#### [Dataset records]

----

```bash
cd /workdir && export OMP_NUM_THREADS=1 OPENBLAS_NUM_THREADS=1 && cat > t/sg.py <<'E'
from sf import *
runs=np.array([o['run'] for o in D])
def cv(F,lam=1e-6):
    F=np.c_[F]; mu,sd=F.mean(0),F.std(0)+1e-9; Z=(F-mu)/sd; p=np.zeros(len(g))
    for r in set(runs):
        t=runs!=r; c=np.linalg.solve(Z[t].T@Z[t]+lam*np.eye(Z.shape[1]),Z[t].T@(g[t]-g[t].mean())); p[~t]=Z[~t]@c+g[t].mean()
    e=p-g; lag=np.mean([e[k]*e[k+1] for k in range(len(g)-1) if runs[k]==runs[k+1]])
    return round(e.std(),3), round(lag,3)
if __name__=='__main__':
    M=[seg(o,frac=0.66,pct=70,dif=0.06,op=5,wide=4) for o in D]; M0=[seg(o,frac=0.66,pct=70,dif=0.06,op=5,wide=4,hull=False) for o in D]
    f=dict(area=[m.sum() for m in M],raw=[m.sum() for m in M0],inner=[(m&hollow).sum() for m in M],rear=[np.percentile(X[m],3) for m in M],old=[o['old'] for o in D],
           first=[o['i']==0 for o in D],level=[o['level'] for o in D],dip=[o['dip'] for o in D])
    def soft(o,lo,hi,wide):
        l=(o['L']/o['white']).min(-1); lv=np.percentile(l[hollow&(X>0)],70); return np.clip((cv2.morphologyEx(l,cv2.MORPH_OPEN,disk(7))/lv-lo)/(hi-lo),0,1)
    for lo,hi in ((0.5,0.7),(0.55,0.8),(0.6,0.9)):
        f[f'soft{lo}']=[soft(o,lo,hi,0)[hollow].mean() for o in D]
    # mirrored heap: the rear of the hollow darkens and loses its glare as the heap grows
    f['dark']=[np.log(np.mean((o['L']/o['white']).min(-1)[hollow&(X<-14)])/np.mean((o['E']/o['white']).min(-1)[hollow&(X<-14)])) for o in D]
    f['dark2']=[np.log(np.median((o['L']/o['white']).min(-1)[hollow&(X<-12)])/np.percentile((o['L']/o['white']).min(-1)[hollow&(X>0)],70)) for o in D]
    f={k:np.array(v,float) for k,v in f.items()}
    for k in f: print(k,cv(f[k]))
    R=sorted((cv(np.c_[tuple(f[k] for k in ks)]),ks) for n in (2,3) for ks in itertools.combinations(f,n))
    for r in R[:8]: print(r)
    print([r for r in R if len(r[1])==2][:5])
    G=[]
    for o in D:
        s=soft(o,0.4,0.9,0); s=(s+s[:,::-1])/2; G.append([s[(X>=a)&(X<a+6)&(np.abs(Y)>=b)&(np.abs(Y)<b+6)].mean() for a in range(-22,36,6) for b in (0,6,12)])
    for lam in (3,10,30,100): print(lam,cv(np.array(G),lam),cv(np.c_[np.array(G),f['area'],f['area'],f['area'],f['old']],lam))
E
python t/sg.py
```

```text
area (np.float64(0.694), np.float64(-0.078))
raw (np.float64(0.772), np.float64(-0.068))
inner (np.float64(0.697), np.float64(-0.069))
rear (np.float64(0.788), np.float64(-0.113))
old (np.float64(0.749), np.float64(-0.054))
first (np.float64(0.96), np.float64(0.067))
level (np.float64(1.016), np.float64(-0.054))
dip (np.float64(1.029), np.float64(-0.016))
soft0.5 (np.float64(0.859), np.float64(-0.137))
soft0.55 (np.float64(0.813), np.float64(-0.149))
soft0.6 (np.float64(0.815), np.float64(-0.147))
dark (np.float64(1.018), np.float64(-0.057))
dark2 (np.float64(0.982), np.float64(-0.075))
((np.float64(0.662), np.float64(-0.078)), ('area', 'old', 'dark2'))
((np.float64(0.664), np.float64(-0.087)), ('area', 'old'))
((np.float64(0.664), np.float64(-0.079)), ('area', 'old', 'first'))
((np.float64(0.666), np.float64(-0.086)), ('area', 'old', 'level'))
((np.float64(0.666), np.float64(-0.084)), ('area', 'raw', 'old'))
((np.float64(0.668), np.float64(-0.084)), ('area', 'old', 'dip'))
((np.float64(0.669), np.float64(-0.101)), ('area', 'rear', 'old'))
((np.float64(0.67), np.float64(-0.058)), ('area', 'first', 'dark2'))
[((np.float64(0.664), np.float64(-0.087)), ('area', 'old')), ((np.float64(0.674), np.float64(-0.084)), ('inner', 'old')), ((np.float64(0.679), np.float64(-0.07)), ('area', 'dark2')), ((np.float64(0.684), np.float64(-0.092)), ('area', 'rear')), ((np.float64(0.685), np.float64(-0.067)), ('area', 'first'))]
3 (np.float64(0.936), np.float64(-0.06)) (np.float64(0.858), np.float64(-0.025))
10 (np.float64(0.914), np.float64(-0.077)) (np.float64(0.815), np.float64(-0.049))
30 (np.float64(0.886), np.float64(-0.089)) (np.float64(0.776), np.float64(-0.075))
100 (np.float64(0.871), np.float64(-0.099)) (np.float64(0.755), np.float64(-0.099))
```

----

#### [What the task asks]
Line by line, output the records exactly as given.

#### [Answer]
```bash
cd /workdir && export OMP_NUM_THREADS=1 OPENBLAS_NUM_THREADS=1 && cat > t/sg.py <<'E'
from sf import *
runs=np.array([o['run'] for o in D])
def cv(F,lam=1e-6):
    F=np.c_[F]; mu,sd=F.mean(0),F.std(0)+1e-9; Z=(F-mu)/sd; p=np.zeros(len(g))
    for r in set(runs):
        t=runs!=r; c=np.linalg.solve(Z[t].T@Z[t]+lam*np.eye(Z.shape[1]),Z[t].T@(g[t]-g[t].mean())); p[~t]=Z[~t]@c+g[t].mean()
    e=p-g; lag=np.mean([e[k]*e[k+1] for k in range(len(g)-1) if runs[k]==runs[k+1]])
    return round(e.std(),3), round(lag,3)
if __name__=='__main__':
    M=[seg(o,frac=0.66,pct=70,dif=0.06,op=5,wide=4) for o in D]; M0=[seg(o,frac=0.66,pct=70,dif=0.06,op=5,wide=4,hull=False) for o in D]
    f=dict(area=[m.sum() for m in M],raw=[m.sum() for m in M0],inner=[(m&hollow).sum() for m in M],rear=[np.percentile(X[m],3) for m in M],old=[o['old'] for o in D],
           first=[o['i']==0 for o in D],level=[o['level'] for o in D],dip=[o['dip'] for o in D])
    def soft(o,lo,hi,wide):
        l=(o['L']/o['white']).min(-1); lv=np.percentile(l[hollow&(X>0)],70); return np.clip((cv2.morphologyEx(l,cv2.MORPH_OPEN,disk(7))/lv-lo)/(hi-lo),0,1)
    for lo,hi in ((0.5,0.7),(0.55,0.8),(0.6,0.9)):
        f[f'soft{lo}']=[soft(o,lo,hi,0)[hollow].mean() for o in D]
    # mirrored heap: the rear of the hollow darkens and loses its glare as the heap grows
    f['dark']=[np.log(np.mean((o['L']/o['white']).min(-1)[hollow&(X<-14)])/np.mean((o['E']/o['white']).min(-1)[hollow&(X<-14)])) for o in D]
    f['dark2']=[np.log(np.median((o['L']/o['white']).min(-1)[hollow&(X<-12)])/np.percentile((o['L']/o['white']).min(-1)[hollow&(X>0)],70)) for o in D]
    f={k:np.array(v,float) for k,v in f.items()}
    for k in f: print(k,cv(f[k]))
    R=sorted((cv(np.c_[tuple(f[k] for k in ks)]),ks) for n in (2,3) for ks in itertools.combinations(f,n))
    for r in R[:8]: print(r)
    print([r for r in R if len(r[1])==2][:5])
    G=[]
    for o in D:
        s=soft(o,0.4,0.9,0); s=(s+s[:,::-1])/2; G.append([s[(X>=a)&(X<a+6)&(np.abs(Y)>=b)&(np.abs(Y)<b+6)].mean() for a in range(-22,36,6) for b in (0,6,12)])
    for lam in (3,10,30,100): print(lam,cv(np.array(G),lam),cv(np.c_[np.array(G),f['area'],f['area'],f['area'],f['old']],lam))
E
python t/sg.py
```

```text
area (np.float64(0.694), np.float64(-0.078))
raw (np.float64(0.772), np.float64(-0.068))
inner (np.float64(0.697), np.float64(-0.069))
rear (np.float64(0.788), np.float64(-0.113))
old (np.float64(0.749), np.float64(-0.054))
first (np.float64(0.96), np.float64(0.067))
level (np.float64(1.016), np.float64(-0.054))
dip (np.float64(1.029), np.float64(-0.016))
soft0.5 (np.float64(0.859), np.float64(-0.137))
soft0.55 (np.float64(0.813), np.float64(-0.149))
soft0.6 (np.float64(0.815), np.float64(-0.147))
dark (np.float64(1.018), np.float64(-0.057))
dark2 (np.float64(0.982), np.float64(-0.075))
((np.float64(0.662), np.float64(-0.078)), ('area', 'old', 'dark2'))
((np.float64(0.664), np.float64(-0.087)), ('area', 'old'))
((np.float64(0.664), np.float64(-0.079)), ('area', 'old', 'first'))
((np.float64(0.666), np.float64(-0.086)), ('area', 'old', 'level'))
((np.float64(0.666), np.float64(-0.084)), ('area', 'raw', 'old'))
((np.float64(0.668), np.float64(-0.084)), ('area', 'old', 'dip'))
((np.float64(0.669), np.float64(-0.101)), ('area', 'rear', 'old'))
((np.float64(0.67), np.float64(-0.058)), ('area', 'first', 'dark2'))
[((np.float64(0.664), np.float64(-0.087)), ('area', 'old')), ((np.float64(0.674), np.float64(-0.084)), ('inner', 'old')), ((np.float64(0.679), np.float64(-0.07)), ('area', 'dark2')), ((np.float64(0.684), np.float64(-0.092)), ('area', 'rear')), ((np.float64(0.685), np.float64(-0.067)), ('area', 'first'))]
3 (np.float64(0.936), np.float64(-0.06)) (np.float64(0.858), np.float64(-0.025))
10 (np.float64(0.914), np.float64(-0.077)) (np.float64(0.815), np.float64(-0.049))
30 (np.float64(0.886), np.float64(-0.089)) (np.float64(0.776), np.float64(-0.075))
100 (np.float64(0.871), np.float64(-0.099)) (np.float64(0.755), np.float64(-0.099))
```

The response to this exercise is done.